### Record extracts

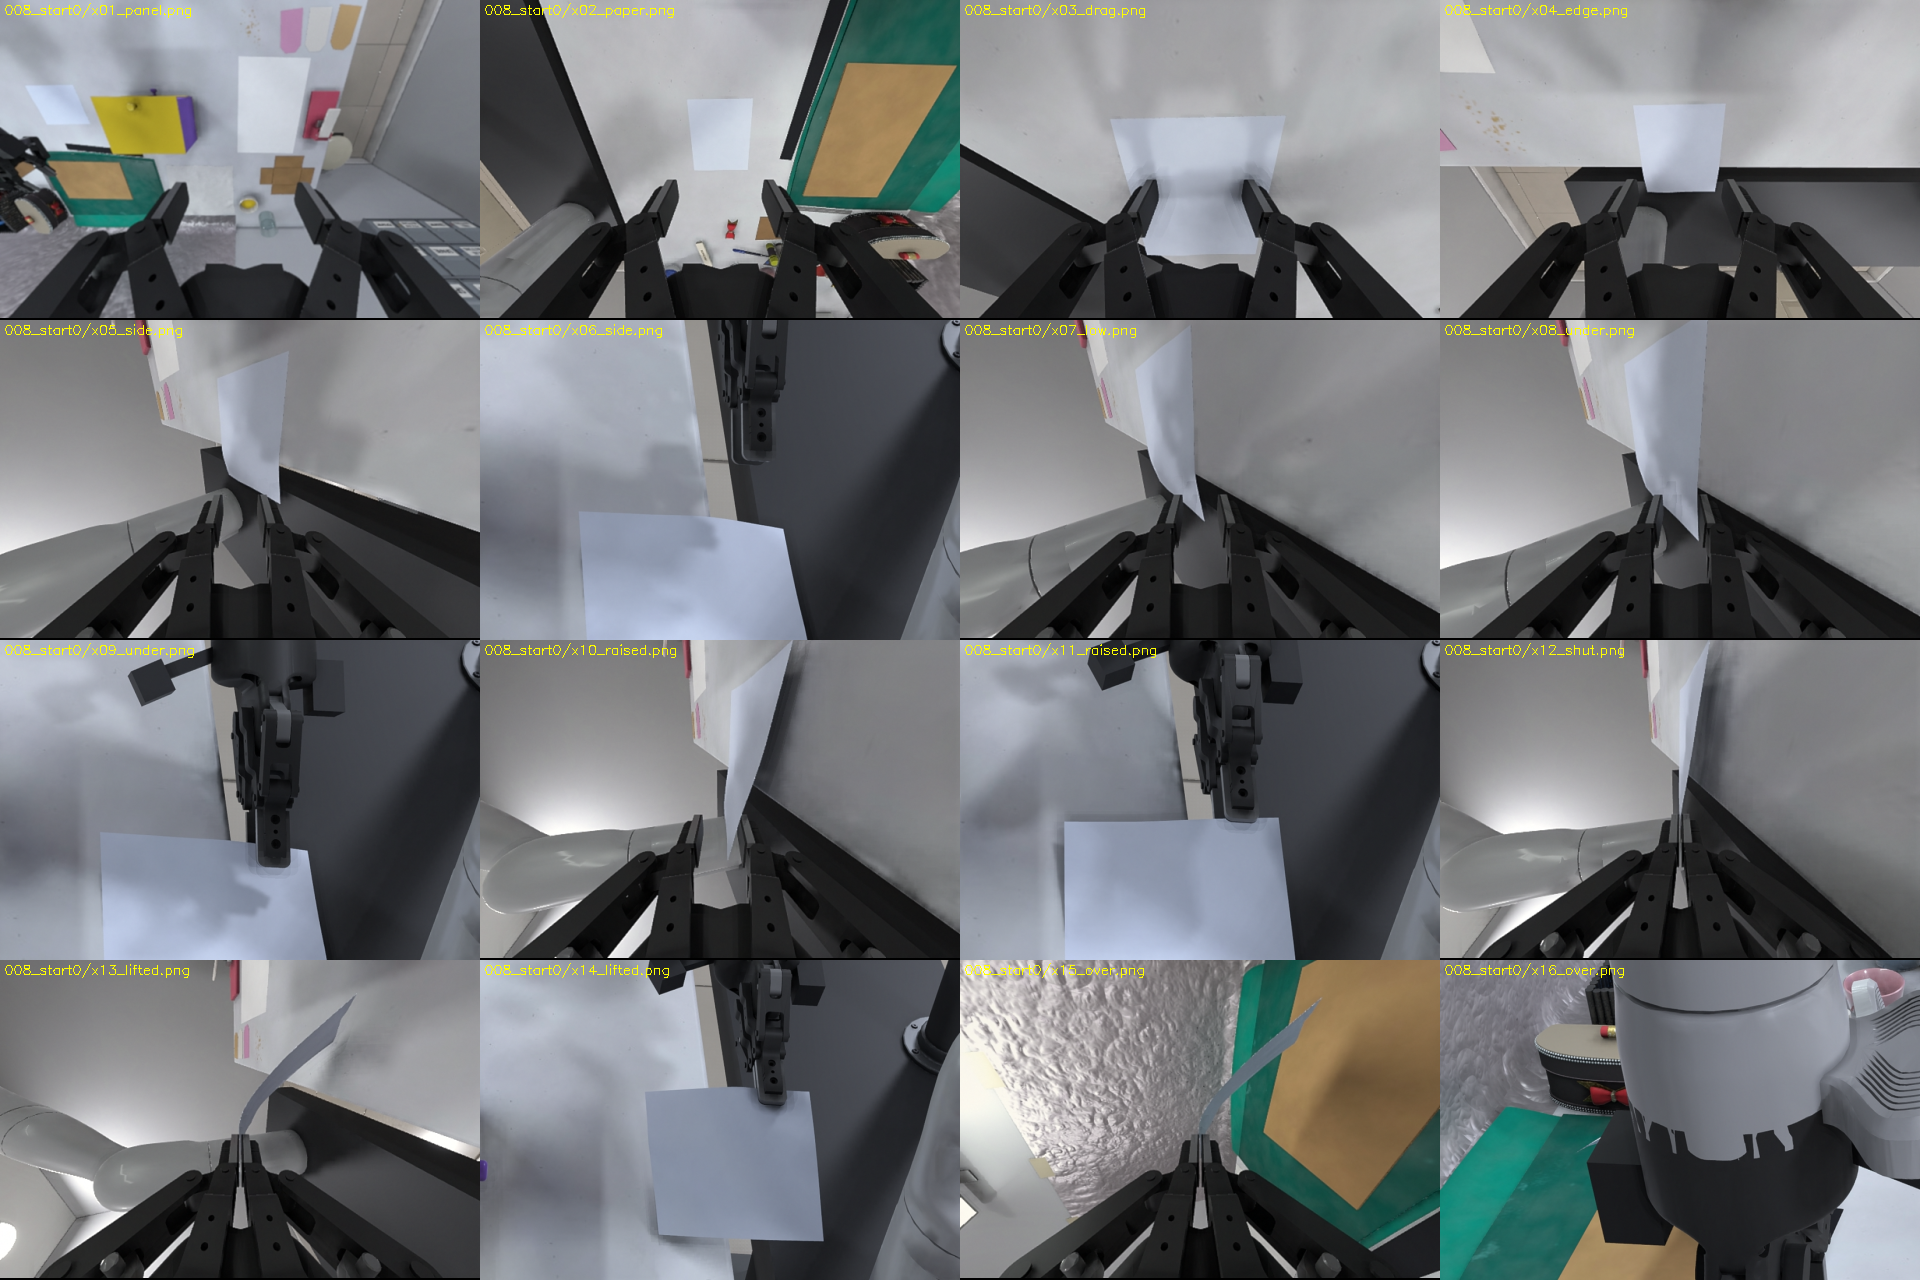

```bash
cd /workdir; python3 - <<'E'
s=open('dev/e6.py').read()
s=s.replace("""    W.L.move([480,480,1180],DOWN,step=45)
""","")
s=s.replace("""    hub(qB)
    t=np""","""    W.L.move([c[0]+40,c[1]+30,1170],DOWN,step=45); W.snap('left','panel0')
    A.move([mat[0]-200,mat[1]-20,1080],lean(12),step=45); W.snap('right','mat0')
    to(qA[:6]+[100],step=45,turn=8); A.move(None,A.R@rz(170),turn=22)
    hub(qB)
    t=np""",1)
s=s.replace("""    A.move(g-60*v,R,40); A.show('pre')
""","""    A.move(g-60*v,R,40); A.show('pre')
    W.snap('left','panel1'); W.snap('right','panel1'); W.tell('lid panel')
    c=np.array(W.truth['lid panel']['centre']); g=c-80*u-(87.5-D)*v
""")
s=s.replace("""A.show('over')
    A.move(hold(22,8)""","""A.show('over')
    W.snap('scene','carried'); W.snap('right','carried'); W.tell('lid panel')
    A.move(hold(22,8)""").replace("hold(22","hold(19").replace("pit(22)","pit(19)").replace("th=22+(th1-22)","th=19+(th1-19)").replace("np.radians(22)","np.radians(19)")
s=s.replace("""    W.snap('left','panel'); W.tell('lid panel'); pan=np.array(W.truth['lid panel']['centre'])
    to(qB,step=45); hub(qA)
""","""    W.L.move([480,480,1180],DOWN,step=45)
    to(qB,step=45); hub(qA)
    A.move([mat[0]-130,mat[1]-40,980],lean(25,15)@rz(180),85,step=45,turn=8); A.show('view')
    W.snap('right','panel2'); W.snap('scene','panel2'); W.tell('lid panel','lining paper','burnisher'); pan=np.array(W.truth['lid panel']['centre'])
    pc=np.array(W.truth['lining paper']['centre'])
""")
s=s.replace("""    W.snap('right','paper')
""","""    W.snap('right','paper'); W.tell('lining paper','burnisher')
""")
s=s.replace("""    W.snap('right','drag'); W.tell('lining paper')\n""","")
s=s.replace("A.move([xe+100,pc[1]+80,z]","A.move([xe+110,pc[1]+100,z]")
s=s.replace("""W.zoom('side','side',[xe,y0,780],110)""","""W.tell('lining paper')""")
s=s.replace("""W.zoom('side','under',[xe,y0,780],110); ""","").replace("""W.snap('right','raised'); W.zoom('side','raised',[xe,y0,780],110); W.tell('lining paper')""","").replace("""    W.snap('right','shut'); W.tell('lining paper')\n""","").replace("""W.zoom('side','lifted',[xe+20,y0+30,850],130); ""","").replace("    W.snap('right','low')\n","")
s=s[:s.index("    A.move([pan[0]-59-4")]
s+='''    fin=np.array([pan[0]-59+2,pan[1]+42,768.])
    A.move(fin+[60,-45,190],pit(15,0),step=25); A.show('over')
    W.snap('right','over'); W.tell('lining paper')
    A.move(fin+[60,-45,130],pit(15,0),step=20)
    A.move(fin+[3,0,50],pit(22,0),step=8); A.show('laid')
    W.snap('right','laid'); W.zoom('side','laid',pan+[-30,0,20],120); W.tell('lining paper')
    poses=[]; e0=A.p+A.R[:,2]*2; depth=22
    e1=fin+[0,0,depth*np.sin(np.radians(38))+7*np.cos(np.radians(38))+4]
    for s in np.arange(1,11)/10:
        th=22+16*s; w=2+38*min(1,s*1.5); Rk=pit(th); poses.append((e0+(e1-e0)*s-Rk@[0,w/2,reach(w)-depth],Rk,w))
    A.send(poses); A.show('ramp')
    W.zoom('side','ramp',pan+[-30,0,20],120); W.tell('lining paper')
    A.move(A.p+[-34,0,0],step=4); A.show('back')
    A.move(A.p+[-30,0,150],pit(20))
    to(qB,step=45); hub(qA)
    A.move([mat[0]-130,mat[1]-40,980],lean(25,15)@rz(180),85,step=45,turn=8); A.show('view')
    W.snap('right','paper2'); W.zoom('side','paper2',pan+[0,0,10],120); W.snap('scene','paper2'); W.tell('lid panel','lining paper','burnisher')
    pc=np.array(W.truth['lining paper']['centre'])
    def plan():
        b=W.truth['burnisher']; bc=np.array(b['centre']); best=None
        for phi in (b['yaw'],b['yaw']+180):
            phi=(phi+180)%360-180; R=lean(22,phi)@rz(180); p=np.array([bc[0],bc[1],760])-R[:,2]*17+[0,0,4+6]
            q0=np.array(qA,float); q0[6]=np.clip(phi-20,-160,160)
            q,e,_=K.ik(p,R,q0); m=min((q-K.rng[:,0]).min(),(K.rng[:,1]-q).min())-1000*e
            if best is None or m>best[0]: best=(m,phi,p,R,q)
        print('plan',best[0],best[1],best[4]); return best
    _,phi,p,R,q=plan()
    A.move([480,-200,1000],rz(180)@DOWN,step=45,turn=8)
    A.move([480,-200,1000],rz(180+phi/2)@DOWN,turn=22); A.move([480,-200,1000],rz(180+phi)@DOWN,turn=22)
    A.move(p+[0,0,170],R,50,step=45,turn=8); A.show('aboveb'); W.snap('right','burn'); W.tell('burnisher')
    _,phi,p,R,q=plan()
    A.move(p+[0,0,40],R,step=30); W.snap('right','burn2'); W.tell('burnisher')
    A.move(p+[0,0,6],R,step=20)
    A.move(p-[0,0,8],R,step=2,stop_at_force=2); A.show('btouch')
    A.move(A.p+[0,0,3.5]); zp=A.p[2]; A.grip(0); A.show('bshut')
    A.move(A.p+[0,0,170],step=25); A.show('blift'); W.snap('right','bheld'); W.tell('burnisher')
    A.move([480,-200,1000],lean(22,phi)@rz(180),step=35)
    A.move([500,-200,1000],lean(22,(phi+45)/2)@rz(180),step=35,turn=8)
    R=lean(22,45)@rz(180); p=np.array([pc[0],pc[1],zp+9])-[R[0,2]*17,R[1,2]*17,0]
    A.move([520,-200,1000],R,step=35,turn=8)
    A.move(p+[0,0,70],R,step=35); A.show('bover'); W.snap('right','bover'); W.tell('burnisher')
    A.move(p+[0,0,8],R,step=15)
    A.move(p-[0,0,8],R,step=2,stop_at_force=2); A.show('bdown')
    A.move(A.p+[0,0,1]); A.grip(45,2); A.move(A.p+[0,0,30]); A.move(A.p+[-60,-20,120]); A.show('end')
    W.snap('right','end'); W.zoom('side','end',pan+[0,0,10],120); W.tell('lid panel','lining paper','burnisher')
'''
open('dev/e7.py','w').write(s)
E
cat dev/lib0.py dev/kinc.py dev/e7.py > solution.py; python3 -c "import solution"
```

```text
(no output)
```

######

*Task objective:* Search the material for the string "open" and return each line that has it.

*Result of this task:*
s=open('dev/e6.py').read()
open('dev/e7.py','w').write(s)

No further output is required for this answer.